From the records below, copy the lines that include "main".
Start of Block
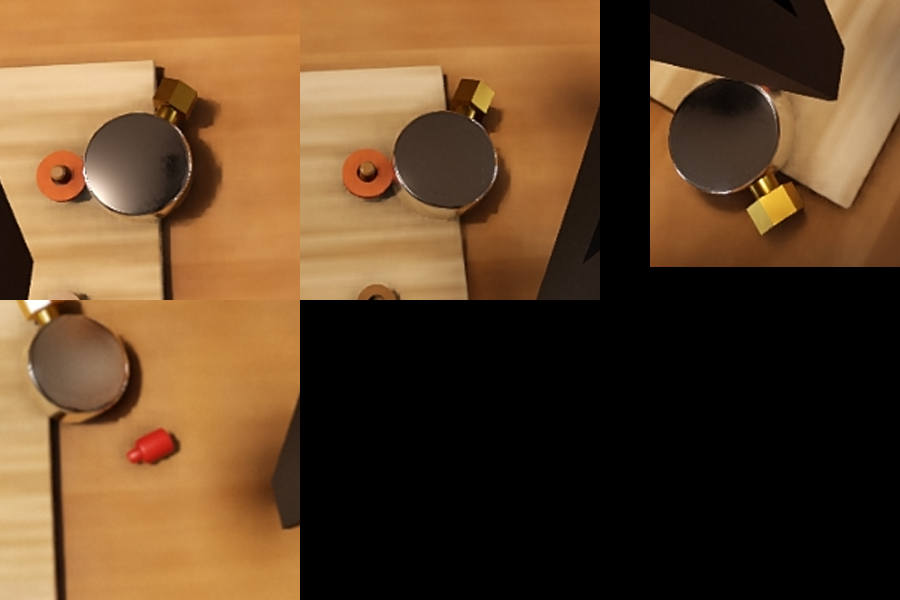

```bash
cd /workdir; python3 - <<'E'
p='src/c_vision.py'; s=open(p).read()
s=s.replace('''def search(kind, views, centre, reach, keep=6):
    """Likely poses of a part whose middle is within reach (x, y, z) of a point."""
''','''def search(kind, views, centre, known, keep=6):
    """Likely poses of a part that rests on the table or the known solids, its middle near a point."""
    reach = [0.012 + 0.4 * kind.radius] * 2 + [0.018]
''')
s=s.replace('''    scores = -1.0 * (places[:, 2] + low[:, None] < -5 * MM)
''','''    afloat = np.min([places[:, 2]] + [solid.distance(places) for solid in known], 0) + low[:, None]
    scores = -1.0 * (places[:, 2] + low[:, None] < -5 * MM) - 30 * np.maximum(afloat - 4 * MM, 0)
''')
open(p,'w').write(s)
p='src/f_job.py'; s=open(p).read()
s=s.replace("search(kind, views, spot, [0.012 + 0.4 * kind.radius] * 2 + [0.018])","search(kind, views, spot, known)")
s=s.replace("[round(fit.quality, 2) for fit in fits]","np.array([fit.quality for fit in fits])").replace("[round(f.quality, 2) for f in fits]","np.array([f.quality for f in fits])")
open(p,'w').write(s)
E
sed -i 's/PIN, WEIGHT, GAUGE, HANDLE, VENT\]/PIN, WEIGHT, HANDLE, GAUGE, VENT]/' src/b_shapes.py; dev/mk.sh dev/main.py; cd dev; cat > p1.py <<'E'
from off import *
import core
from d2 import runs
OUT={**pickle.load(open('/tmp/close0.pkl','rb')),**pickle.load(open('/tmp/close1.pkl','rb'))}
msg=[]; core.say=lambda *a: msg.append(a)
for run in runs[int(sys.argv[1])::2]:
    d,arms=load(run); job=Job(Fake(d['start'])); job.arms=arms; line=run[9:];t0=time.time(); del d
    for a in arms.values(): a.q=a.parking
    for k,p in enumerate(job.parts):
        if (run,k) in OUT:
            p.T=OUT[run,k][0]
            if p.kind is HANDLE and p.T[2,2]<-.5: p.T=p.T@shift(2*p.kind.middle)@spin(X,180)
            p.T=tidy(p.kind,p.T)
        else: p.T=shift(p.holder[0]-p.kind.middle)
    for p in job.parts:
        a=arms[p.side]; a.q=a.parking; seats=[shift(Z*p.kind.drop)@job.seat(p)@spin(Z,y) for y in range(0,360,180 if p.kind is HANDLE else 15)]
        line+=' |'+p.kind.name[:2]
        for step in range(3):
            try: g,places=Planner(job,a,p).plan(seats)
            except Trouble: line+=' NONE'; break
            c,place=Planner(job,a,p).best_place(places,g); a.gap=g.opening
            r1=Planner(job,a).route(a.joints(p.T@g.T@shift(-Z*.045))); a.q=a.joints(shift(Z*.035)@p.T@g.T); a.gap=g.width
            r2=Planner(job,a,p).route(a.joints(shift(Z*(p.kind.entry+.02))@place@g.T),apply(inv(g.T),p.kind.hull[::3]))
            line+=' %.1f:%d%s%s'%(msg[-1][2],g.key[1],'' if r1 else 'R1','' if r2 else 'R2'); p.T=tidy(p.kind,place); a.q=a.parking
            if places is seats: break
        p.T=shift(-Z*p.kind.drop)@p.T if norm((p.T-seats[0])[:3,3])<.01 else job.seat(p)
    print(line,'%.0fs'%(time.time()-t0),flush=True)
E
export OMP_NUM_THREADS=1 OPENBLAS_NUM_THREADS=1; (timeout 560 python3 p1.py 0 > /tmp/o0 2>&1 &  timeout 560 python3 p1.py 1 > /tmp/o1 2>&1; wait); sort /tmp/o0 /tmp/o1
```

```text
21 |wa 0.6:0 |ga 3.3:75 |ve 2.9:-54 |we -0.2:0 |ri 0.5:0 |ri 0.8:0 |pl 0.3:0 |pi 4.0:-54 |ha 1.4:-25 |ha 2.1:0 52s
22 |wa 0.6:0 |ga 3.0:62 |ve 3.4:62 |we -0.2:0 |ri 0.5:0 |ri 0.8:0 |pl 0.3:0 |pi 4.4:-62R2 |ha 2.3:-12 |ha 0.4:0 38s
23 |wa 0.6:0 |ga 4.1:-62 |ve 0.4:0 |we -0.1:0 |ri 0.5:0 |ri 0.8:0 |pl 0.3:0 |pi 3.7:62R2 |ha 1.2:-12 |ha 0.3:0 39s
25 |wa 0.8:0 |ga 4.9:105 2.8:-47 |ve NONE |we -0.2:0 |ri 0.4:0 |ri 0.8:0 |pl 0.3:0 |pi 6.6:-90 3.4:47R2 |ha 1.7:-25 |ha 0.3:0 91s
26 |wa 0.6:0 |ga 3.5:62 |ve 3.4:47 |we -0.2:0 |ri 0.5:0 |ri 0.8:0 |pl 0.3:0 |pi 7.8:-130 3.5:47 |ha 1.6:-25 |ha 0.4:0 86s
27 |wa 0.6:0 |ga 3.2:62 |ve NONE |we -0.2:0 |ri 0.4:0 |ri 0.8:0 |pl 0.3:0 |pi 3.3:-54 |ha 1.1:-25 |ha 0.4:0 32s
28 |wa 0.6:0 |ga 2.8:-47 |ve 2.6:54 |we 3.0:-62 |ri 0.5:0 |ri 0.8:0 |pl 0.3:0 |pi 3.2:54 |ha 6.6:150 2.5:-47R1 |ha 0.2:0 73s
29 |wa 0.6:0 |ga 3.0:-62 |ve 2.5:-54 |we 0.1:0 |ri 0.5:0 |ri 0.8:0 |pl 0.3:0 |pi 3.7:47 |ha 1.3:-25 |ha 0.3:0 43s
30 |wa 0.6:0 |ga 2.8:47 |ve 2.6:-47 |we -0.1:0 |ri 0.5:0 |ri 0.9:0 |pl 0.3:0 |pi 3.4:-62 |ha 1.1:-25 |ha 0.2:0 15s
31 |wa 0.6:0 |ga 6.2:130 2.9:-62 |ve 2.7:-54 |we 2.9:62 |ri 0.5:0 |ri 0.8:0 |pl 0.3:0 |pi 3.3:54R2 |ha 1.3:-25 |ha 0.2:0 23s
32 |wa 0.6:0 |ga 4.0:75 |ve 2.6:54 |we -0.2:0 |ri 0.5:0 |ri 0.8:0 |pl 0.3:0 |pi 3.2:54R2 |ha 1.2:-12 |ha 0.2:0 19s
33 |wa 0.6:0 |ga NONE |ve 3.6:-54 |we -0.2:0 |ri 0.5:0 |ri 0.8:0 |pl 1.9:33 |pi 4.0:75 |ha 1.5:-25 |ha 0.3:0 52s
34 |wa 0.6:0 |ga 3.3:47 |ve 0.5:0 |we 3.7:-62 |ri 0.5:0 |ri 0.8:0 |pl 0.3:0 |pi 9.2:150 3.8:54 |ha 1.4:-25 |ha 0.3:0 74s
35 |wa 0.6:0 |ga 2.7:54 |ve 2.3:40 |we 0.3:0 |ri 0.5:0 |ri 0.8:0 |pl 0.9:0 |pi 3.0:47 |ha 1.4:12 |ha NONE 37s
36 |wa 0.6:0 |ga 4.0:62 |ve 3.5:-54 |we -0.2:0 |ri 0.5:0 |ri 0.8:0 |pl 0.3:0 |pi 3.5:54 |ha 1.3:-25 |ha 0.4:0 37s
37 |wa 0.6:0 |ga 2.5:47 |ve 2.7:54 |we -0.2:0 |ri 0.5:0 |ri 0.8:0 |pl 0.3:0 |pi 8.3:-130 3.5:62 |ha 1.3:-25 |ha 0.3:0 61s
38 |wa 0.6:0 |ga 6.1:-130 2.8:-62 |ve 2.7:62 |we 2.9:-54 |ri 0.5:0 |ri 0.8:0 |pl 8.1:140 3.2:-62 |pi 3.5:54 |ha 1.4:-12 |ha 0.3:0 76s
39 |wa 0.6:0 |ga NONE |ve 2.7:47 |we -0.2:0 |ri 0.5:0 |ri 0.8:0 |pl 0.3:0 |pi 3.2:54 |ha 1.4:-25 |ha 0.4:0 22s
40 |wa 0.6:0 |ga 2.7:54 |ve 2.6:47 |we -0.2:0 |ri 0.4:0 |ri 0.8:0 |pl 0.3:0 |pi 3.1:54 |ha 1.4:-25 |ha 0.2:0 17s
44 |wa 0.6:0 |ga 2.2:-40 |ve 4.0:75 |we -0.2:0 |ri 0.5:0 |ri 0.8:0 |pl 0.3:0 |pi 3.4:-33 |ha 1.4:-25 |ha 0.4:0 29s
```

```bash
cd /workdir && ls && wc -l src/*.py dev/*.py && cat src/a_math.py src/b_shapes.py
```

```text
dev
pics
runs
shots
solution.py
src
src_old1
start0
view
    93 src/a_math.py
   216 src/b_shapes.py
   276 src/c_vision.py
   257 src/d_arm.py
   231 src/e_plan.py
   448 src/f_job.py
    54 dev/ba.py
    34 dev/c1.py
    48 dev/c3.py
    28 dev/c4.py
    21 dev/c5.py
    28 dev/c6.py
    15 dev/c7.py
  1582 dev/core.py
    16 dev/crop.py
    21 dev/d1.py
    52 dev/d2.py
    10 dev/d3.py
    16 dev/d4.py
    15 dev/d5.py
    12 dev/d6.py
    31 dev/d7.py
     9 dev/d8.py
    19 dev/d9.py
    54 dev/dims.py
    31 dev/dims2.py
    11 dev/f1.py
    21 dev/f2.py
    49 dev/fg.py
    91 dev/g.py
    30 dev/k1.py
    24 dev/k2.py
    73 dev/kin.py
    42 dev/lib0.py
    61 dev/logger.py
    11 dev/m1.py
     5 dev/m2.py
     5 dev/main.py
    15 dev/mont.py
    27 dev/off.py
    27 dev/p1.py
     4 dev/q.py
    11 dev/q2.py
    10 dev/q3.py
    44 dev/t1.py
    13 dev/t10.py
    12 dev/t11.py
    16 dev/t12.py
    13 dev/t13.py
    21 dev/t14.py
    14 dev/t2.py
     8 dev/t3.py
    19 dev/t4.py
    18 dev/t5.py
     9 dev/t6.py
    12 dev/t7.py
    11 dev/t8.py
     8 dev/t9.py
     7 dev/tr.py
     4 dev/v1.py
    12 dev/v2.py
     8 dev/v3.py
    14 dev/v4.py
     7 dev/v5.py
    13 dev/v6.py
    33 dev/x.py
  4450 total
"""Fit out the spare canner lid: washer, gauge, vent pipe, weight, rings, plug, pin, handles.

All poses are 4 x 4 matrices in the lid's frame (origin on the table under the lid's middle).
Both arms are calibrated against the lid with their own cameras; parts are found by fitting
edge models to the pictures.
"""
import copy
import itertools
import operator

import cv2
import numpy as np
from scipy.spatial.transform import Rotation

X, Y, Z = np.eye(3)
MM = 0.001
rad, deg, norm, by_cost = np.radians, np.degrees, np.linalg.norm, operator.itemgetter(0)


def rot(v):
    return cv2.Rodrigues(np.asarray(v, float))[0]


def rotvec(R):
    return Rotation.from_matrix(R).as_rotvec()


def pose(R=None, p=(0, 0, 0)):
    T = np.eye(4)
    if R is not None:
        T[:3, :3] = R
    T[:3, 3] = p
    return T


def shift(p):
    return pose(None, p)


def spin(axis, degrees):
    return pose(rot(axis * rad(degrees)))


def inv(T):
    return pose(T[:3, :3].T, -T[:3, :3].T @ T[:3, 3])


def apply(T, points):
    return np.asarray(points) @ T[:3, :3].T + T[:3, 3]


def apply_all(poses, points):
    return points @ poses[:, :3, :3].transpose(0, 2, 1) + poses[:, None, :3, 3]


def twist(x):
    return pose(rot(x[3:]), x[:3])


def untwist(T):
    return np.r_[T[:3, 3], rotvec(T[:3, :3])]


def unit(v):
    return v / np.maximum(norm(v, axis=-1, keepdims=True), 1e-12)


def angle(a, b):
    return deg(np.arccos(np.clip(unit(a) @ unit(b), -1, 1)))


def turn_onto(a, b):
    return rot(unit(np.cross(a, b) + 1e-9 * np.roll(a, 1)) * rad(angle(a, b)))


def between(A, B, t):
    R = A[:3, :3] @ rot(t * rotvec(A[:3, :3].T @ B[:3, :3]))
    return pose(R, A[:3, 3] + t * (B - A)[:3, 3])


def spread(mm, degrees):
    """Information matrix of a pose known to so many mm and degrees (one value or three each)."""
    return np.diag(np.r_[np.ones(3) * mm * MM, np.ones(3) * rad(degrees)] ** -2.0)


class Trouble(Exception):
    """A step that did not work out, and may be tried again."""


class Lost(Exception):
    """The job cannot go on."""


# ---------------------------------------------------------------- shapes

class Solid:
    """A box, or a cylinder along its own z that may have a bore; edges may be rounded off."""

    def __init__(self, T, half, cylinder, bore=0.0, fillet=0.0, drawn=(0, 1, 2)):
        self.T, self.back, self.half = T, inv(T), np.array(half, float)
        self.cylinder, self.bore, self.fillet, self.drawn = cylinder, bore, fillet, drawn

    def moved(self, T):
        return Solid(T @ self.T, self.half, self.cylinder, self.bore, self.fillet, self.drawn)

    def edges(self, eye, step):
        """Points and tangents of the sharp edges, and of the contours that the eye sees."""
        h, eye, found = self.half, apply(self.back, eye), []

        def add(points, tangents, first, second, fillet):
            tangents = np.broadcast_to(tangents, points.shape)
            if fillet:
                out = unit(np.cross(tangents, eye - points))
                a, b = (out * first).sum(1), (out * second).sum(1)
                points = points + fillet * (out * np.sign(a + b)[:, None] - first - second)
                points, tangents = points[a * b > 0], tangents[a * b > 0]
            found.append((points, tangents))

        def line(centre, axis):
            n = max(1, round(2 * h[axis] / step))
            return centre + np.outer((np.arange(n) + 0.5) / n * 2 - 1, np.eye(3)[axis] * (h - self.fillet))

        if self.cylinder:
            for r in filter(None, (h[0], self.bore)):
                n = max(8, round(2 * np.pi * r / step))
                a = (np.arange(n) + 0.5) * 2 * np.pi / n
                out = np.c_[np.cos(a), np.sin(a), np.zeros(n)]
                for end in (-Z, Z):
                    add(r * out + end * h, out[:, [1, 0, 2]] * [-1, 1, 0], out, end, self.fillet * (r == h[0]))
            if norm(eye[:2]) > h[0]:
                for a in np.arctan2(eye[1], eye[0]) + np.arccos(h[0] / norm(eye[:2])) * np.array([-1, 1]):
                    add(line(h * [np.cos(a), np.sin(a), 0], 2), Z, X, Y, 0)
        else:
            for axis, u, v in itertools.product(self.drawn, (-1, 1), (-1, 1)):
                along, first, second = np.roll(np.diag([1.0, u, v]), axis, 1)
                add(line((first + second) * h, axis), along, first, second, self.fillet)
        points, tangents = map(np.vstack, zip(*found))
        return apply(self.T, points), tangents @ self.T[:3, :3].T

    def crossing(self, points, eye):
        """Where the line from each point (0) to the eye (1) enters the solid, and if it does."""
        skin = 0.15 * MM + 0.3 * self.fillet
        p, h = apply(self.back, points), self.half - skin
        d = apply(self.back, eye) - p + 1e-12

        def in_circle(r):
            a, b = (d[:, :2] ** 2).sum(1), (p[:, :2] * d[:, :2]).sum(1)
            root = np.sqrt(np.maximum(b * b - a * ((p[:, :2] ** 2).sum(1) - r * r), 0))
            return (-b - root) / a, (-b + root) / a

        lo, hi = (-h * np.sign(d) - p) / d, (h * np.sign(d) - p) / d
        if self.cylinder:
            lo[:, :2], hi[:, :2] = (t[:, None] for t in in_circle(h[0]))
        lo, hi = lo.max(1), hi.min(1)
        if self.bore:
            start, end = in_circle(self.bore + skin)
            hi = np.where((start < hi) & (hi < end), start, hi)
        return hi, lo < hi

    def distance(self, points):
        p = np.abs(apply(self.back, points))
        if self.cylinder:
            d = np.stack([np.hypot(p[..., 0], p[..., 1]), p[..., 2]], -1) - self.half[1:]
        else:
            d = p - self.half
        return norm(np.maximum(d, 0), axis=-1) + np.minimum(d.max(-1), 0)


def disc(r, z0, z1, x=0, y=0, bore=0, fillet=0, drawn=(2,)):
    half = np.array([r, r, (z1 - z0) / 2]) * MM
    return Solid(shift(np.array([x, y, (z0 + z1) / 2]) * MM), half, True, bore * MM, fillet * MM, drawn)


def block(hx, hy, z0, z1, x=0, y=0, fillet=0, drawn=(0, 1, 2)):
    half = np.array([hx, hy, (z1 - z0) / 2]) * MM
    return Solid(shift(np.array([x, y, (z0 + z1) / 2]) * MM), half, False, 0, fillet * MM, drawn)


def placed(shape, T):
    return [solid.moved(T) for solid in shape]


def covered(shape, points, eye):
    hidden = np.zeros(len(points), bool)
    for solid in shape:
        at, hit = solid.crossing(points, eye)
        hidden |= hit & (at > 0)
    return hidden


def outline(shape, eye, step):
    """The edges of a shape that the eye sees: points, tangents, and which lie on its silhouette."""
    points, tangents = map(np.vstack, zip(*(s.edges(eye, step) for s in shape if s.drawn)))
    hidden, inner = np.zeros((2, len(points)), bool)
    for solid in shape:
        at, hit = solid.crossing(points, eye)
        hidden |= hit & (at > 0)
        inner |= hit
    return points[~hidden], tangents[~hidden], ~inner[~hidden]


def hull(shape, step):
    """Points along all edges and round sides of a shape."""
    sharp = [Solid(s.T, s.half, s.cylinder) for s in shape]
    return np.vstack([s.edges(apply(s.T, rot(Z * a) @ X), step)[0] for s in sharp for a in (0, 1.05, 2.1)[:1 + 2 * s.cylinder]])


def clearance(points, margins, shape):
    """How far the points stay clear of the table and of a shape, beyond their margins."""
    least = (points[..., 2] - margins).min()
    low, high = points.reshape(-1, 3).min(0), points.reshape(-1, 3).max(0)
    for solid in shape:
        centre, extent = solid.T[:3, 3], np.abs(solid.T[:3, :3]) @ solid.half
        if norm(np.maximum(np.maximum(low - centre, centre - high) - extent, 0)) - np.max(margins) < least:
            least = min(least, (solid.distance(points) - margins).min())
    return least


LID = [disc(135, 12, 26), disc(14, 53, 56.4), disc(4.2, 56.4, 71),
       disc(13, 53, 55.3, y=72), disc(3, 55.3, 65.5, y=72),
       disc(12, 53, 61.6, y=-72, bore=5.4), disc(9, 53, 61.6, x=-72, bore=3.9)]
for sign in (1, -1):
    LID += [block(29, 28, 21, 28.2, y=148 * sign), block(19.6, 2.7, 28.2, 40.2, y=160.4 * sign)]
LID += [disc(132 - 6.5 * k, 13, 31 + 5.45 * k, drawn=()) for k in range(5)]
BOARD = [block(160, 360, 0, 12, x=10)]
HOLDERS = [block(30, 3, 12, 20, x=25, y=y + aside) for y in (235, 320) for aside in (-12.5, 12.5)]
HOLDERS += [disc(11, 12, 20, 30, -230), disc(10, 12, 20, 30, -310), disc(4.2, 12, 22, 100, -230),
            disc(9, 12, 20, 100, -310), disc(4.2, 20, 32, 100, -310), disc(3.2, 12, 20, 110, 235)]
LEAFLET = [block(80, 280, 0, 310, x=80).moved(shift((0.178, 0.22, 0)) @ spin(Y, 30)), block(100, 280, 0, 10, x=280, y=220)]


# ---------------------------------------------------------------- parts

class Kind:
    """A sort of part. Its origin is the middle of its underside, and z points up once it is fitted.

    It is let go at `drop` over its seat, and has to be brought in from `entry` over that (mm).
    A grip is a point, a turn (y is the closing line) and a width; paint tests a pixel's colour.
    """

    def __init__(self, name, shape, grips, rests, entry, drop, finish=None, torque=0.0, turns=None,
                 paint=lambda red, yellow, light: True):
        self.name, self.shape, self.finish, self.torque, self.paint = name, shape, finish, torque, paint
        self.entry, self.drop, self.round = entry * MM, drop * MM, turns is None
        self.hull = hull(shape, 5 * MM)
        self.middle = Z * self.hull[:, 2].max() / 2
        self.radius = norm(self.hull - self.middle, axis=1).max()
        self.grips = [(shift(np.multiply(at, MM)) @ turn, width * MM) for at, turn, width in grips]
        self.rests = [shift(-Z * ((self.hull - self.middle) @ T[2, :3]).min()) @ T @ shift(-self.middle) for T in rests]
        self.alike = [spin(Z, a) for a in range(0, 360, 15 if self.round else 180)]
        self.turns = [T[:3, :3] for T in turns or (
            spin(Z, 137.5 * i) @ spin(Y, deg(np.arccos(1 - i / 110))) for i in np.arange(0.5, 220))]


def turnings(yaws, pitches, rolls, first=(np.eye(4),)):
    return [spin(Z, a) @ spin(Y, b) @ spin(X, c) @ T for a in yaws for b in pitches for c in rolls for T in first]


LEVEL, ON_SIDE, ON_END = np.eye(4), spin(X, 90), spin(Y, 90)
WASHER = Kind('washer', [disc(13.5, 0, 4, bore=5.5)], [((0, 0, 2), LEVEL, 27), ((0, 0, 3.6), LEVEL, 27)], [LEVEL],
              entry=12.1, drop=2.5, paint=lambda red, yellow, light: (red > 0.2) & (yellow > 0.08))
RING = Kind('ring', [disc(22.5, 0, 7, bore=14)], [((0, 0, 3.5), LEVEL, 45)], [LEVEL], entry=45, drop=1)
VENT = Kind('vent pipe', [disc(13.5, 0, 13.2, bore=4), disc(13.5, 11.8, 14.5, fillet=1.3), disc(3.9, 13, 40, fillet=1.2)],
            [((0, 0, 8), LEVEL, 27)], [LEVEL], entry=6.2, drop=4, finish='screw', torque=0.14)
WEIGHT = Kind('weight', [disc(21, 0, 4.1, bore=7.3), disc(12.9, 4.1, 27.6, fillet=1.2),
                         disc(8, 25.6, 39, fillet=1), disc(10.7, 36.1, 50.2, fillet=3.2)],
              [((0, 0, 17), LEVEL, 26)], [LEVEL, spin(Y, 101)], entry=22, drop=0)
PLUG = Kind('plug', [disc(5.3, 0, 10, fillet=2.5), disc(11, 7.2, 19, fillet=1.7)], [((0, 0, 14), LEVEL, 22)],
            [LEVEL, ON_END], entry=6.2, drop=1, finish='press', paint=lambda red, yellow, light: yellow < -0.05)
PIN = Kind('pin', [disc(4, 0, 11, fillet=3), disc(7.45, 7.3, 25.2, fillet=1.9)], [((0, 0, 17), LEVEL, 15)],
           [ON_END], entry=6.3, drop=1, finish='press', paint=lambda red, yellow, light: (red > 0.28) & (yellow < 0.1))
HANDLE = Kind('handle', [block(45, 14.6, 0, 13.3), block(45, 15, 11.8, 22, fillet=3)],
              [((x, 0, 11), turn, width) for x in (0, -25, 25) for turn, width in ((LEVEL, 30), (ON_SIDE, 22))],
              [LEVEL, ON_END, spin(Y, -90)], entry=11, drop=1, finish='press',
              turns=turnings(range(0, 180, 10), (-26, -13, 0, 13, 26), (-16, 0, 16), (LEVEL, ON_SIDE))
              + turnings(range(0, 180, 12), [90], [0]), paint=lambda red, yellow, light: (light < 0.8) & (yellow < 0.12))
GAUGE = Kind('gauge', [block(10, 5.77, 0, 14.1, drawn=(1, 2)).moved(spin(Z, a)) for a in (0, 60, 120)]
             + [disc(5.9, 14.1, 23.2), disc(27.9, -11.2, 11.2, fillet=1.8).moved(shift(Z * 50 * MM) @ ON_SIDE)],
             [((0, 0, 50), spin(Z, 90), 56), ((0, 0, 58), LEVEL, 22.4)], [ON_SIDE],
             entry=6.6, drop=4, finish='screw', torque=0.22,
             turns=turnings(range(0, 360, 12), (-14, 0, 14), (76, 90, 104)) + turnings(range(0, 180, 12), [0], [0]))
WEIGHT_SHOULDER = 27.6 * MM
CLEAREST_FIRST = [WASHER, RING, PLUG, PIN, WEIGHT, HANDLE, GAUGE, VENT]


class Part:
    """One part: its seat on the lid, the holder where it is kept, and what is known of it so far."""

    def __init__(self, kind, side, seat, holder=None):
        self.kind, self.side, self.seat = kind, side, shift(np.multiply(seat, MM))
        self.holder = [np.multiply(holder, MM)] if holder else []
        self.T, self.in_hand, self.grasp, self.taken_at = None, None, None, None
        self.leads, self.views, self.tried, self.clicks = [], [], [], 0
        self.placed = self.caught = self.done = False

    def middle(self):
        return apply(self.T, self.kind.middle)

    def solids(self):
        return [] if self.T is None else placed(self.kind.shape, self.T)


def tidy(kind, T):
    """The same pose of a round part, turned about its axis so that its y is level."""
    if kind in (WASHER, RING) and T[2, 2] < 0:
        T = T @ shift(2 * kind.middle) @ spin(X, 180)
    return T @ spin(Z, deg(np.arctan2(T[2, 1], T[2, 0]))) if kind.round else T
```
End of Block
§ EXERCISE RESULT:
sed -i 's/PIN, WEIGHT, GAUGE, HANDLE, VENT\]/PIN, WEIGHT, HANDLE, GAUGE, VENT]/' src/b_shapes.py; dev/mk.sh dev/main.py; cd dev; cat > p1.py <<'E'
     5 dev/main.py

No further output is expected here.